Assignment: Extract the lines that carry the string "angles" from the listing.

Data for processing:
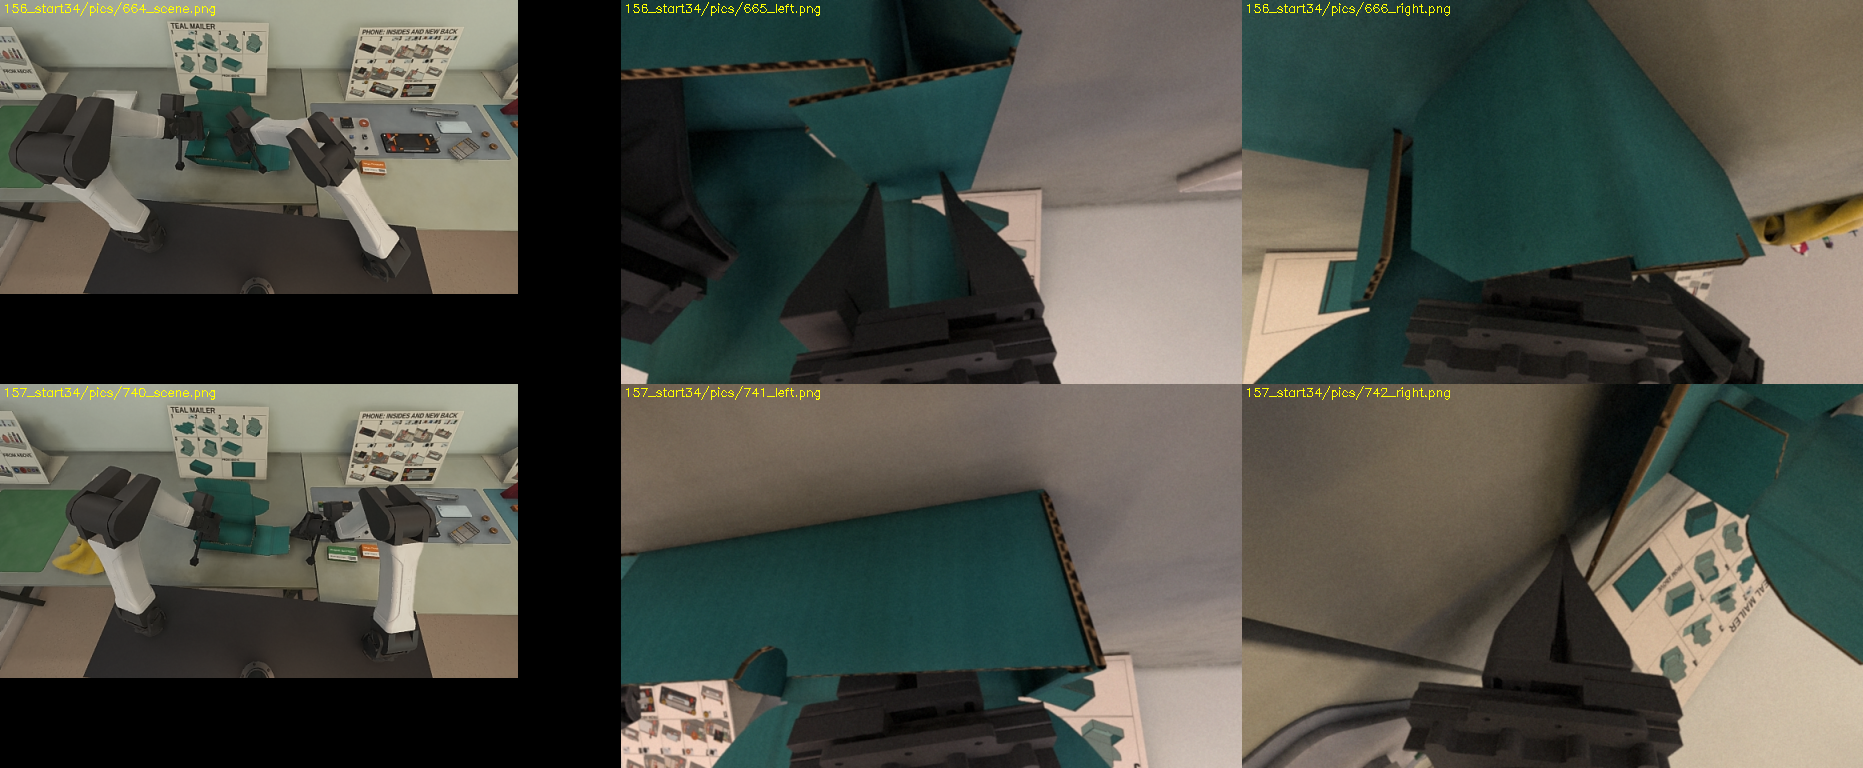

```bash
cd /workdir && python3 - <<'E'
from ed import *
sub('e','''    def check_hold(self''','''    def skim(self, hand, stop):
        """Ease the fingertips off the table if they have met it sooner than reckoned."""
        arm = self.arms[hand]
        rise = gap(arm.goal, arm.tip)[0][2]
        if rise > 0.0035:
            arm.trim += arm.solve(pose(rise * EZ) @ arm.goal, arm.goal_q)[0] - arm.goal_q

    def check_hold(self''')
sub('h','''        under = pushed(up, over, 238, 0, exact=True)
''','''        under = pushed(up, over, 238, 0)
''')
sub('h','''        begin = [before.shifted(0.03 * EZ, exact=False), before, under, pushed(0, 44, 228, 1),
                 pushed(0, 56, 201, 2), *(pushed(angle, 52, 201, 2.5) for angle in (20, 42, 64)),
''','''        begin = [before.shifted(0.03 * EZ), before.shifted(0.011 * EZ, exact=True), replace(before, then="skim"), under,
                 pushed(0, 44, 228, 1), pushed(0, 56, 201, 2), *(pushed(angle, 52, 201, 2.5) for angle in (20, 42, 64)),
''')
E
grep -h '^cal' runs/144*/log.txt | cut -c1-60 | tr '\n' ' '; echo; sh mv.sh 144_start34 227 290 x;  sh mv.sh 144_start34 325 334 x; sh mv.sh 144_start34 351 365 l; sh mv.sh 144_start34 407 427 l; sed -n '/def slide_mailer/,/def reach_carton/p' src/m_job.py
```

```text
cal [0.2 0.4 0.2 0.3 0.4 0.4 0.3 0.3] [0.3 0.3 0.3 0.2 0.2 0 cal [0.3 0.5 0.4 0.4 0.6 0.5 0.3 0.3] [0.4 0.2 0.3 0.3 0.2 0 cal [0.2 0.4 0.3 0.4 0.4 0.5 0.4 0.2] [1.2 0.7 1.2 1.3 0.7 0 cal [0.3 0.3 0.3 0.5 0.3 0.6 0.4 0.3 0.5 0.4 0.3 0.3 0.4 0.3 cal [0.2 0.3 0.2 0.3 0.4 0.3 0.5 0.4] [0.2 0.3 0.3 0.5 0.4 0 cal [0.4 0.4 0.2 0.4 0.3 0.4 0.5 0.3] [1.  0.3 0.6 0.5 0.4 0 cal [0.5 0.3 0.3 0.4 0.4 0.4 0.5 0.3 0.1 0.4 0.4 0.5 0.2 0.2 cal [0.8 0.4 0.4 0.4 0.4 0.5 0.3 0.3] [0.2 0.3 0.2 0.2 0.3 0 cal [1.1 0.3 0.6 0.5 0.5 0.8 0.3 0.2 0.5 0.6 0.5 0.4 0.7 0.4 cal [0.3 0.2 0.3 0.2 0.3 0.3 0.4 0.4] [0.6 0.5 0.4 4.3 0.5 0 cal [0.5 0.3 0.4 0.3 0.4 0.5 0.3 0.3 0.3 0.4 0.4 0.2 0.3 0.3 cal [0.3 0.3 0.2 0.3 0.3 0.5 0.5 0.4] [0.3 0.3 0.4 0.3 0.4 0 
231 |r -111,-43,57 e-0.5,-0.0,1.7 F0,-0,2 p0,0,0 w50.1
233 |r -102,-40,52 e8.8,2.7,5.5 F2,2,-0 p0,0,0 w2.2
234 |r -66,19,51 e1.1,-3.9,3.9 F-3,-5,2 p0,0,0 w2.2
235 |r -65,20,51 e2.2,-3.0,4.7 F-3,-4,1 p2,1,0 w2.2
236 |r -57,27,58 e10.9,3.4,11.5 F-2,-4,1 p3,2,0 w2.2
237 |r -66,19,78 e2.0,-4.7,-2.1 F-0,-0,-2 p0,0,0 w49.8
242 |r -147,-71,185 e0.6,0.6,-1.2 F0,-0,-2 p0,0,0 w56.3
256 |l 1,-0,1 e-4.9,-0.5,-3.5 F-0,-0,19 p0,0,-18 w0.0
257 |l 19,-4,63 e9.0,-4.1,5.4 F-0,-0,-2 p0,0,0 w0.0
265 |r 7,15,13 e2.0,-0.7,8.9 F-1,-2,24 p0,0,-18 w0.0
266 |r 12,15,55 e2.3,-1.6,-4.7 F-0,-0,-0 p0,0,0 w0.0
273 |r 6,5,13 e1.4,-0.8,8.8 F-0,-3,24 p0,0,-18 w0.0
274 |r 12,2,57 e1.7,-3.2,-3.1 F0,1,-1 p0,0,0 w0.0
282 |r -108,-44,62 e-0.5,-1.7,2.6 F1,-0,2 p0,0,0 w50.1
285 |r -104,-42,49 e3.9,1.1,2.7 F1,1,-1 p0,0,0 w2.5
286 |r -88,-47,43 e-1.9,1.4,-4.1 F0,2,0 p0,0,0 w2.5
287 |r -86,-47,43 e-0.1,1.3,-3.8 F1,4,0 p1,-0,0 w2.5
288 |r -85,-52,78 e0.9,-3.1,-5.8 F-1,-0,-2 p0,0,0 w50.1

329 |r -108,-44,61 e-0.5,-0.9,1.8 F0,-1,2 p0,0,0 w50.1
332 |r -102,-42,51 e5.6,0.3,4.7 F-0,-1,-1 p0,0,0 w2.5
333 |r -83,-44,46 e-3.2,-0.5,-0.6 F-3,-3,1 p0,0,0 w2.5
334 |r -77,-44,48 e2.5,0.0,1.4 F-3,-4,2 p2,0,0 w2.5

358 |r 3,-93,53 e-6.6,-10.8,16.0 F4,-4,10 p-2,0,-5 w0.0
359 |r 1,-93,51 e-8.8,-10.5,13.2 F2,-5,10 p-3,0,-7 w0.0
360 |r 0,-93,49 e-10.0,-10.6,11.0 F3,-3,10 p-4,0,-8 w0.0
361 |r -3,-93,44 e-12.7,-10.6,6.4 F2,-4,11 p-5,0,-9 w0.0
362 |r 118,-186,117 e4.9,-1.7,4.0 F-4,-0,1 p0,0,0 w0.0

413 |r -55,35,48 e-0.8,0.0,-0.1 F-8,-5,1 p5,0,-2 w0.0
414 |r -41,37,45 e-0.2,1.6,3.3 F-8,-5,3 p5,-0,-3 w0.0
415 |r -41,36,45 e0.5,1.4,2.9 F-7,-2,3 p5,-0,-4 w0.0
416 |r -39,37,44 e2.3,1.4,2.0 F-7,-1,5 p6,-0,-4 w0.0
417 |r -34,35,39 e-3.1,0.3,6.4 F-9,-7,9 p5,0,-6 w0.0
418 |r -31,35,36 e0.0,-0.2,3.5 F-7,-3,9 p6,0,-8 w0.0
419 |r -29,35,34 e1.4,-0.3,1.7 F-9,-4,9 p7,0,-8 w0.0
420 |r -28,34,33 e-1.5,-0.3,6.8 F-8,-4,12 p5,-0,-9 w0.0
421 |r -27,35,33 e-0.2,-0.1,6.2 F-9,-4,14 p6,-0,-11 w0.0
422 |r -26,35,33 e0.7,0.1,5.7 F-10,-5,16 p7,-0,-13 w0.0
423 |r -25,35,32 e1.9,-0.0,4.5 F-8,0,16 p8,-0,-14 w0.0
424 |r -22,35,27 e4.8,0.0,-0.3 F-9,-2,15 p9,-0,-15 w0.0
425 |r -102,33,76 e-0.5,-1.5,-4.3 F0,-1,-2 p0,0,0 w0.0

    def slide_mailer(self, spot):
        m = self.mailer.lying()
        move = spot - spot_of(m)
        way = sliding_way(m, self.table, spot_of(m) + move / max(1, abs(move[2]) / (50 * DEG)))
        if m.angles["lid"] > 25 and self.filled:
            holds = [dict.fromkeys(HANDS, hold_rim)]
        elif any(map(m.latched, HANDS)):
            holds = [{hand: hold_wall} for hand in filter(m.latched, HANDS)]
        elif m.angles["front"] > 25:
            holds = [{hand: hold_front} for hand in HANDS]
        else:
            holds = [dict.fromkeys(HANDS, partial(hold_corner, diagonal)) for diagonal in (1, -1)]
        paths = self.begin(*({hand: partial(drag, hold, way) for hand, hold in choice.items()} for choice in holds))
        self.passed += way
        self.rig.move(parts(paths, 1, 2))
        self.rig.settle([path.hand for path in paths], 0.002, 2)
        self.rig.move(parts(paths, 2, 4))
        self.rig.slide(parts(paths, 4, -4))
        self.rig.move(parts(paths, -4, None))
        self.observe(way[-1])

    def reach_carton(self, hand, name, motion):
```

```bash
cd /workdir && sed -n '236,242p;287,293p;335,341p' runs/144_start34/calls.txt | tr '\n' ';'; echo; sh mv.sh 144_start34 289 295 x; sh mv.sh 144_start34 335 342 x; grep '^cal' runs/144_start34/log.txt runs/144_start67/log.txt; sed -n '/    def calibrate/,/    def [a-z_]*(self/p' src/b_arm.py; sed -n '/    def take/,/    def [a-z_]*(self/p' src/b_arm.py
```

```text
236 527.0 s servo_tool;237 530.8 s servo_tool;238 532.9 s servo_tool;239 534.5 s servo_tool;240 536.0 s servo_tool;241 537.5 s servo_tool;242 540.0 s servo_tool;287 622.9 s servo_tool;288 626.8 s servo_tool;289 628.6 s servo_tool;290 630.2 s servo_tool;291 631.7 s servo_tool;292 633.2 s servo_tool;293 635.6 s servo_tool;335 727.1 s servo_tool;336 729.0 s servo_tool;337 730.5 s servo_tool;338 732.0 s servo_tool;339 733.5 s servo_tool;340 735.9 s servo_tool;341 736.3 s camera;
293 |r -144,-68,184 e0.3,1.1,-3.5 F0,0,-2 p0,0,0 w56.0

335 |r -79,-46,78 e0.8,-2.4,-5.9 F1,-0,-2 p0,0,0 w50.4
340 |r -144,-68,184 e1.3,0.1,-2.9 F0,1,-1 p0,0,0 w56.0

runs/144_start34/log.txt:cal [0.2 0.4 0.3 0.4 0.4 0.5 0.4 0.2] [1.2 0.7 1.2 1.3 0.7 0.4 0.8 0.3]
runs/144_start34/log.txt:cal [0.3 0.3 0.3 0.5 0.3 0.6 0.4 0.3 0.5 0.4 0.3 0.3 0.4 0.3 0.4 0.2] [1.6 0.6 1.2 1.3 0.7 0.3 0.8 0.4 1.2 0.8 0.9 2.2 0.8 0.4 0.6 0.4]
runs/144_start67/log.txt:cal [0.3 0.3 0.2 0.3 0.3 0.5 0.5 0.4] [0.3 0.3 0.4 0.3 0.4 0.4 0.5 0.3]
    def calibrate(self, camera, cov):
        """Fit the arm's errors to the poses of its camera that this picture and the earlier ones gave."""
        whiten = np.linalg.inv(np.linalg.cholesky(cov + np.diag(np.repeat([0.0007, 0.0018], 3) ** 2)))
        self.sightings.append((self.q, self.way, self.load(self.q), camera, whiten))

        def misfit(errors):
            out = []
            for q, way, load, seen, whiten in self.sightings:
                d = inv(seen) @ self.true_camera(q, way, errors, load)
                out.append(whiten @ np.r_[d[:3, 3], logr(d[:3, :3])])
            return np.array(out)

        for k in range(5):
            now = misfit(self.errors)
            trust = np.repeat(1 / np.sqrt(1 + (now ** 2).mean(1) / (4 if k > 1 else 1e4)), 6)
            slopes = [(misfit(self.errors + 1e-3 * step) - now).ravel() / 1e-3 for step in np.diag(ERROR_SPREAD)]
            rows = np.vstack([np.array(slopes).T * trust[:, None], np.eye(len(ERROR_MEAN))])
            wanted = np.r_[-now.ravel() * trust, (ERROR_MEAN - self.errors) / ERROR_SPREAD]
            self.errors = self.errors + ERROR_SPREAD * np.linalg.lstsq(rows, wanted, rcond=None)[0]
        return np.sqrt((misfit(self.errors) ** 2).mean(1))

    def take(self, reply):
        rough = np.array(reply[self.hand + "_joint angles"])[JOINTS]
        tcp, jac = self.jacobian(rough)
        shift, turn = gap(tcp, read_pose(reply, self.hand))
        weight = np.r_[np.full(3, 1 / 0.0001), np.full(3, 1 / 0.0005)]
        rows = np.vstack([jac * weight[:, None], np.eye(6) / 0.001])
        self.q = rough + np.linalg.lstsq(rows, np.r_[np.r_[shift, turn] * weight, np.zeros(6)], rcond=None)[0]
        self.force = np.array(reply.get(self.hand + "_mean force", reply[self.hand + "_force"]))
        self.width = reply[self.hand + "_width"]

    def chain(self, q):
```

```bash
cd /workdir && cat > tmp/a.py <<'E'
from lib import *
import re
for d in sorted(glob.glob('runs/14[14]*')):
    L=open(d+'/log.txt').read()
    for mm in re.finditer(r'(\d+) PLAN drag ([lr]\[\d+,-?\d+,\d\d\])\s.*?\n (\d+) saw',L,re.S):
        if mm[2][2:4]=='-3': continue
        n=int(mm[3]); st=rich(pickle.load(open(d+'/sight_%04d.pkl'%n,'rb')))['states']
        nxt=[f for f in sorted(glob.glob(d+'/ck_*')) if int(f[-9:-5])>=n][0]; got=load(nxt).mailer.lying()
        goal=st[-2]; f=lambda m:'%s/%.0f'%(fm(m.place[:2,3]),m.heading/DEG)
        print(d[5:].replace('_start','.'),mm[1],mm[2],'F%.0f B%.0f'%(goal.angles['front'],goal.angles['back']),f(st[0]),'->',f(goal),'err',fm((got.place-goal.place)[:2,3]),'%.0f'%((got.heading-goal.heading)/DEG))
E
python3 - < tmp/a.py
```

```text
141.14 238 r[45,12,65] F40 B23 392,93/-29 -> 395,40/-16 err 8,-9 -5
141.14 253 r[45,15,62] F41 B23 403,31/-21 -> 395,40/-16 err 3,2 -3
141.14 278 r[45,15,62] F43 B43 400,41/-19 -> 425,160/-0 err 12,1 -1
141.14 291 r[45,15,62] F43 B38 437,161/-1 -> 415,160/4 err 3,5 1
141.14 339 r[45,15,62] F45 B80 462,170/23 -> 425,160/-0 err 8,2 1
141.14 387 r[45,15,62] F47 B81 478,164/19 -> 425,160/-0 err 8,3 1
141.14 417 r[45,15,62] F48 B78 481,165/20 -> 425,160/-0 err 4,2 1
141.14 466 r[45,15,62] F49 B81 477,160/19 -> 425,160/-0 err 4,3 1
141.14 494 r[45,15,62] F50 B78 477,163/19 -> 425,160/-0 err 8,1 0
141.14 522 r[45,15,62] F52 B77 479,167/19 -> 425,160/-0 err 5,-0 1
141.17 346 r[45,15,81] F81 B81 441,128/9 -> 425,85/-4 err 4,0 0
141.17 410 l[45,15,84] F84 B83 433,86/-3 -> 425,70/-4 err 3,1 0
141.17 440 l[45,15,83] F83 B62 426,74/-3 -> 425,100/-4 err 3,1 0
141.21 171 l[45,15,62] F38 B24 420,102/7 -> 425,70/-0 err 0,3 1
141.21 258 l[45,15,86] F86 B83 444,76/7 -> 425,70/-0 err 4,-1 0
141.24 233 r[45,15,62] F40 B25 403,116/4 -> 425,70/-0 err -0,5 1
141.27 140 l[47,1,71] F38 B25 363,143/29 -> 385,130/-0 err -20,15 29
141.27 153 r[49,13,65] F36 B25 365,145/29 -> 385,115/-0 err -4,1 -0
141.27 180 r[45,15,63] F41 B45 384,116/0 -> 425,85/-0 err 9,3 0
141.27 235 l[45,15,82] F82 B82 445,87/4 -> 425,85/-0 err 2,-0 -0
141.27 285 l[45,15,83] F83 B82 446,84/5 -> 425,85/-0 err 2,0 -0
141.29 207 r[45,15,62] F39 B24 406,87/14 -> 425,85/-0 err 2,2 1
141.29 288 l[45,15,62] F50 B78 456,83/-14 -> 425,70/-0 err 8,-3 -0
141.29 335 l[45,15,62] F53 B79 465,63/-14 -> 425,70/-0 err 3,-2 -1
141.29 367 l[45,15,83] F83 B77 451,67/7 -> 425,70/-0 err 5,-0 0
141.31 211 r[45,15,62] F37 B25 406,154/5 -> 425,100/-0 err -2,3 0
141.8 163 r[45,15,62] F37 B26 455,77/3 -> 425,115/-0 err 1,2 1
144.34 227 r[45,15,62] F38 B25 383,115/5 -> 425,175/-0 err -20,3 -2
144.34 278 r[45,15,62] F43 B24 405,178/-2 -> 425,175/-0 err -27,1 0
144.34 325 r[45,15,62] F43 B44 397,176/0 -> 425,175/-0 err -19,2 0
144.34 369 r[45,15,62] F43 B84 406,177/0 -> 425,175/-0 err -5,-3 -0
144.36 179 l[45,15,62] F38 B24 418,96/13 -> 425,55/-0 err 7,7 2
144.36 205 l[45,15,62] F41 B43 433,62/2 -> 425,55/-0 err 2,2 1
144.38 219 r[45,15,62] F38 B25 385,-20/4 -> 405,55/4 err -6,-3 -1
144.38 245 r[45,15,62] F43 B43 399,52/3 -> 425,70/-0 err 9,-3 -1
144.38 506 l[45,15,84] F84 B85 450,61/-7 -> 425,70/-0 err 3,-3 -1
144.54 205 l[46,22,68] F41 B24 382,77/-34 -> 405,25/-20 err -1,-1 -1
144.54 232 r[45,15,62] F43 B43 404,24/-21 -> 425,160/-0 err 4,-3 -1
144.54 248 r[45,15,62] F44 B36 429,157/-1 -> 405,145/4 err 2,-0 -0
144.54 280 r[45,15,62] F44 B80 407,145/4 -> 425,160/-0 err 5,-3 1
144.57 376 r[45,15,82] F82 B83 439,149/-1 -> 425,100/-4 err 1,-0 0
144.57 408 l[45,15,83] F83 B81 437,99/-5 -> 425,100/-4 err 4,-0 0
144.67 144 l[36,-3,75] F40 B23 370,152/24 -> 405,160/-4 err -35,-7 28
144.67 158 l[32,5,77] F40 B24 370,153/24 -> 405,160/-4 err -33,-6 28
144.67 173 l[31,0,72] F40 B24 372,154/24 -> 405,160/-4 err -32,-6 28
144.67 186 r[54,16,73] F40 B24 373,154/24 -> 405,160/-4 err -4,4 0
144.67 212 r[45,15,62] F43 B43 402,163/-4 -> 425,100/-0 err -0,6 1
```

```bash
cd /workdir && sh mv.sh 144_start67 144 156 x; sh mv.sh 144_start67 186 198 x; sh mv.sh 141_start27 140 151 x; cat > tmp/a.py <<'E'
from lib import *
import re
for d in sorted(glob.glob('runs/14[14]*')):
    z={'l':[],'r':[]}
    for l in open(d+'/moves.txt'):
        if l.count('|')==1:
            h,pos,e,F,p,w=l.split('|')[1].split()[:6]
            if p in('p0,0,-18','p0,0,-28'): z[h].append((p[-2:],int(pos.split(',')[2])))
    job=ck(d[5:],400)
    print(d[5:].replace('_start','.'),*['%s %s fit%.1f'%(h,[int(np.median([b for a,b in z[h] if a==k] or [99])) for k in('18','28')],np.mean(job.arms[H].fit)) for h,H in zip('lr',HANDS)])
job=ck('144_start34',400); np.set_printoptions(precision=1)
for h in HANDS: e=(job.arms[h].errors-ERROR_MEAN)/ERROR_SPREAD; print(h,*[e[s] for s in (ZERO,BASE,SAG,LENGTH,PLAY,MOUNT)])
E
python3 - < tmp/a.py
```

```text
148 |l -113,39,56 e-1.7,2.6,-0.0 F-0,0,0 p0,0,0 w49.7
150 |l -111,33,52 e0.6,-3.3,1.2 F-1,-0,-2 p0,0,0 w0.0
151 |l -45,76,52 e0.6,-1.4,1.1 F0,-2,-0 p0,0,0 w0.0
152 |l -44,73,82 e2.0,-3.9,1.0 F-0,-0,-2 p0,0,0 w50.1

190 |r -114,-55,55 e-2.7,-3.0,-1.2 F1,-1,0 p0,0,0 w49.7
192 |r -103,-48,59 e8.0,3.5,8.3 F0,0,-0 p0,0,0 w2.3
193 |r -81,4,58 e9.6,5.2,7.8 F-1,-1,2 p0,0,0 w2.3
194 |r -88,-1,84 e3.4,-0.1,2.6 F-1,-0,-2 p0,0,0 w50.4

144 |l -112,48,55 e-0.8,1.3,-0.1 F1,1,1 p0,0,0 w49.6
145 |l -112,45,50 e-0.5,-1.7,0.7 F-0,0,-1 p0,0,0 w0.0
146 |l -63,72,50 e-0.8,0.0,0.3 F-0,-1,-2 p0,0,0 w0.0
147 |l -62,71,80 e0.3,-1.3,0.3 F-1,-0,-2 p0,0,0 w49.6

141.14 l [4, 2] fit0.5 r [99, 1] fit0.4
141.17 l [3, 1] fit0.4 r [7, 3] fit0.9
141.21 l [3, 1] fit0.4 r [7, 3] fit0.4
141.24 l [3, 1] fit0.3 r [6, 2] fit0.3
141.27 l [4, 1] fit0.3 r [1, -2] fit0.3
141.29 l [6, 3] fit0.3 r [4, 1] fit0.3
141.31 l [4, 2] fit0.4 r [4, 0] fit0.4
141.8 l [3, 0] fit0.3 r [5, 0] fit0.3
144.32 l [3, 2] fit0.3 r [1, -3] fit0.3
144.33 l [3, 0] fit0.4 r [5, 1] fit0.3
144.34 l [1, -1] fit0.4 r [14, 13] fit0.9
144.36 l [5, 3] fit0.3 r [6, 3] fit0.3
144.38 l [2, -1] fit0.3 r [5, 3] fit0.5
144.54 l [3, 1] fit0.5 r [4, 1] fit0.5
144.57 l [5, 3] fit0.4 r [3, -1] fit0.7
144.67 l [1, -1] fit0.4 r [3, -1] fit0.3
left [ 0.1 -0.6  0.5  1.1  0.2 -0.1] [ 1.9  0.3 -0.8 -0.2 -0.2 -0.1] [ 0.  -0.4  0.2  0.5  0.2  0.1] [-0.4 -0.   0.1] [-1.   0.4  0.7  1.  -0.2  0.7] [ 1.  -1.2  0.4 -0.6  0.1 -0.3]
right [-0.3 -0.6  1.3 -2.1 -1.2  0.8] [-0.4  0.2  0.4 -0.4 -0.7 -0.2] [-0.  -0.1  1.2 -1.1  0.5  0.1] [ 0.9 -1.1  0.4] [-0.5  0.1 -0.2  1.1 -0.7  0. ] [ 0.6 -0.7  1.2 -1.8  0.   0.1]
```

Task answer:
        if m.angles["lid"] > 25 and self.filled:
        elif m.angles["front"] > 25:
        rough = np.array(reply[self.hand + "_joint angles"])[JOINTS]
        print(d[5:].replace('_start','.'),mm[1],mm[2],'F%.0f B%.0f'%(goal.angles['front'],goal.angles['back']),f(st[0]),'->',f(goal),'err',fm((got.place-goal.place)[:2,3]),'%.0f'%((got.heading-goal.heading)/DEG))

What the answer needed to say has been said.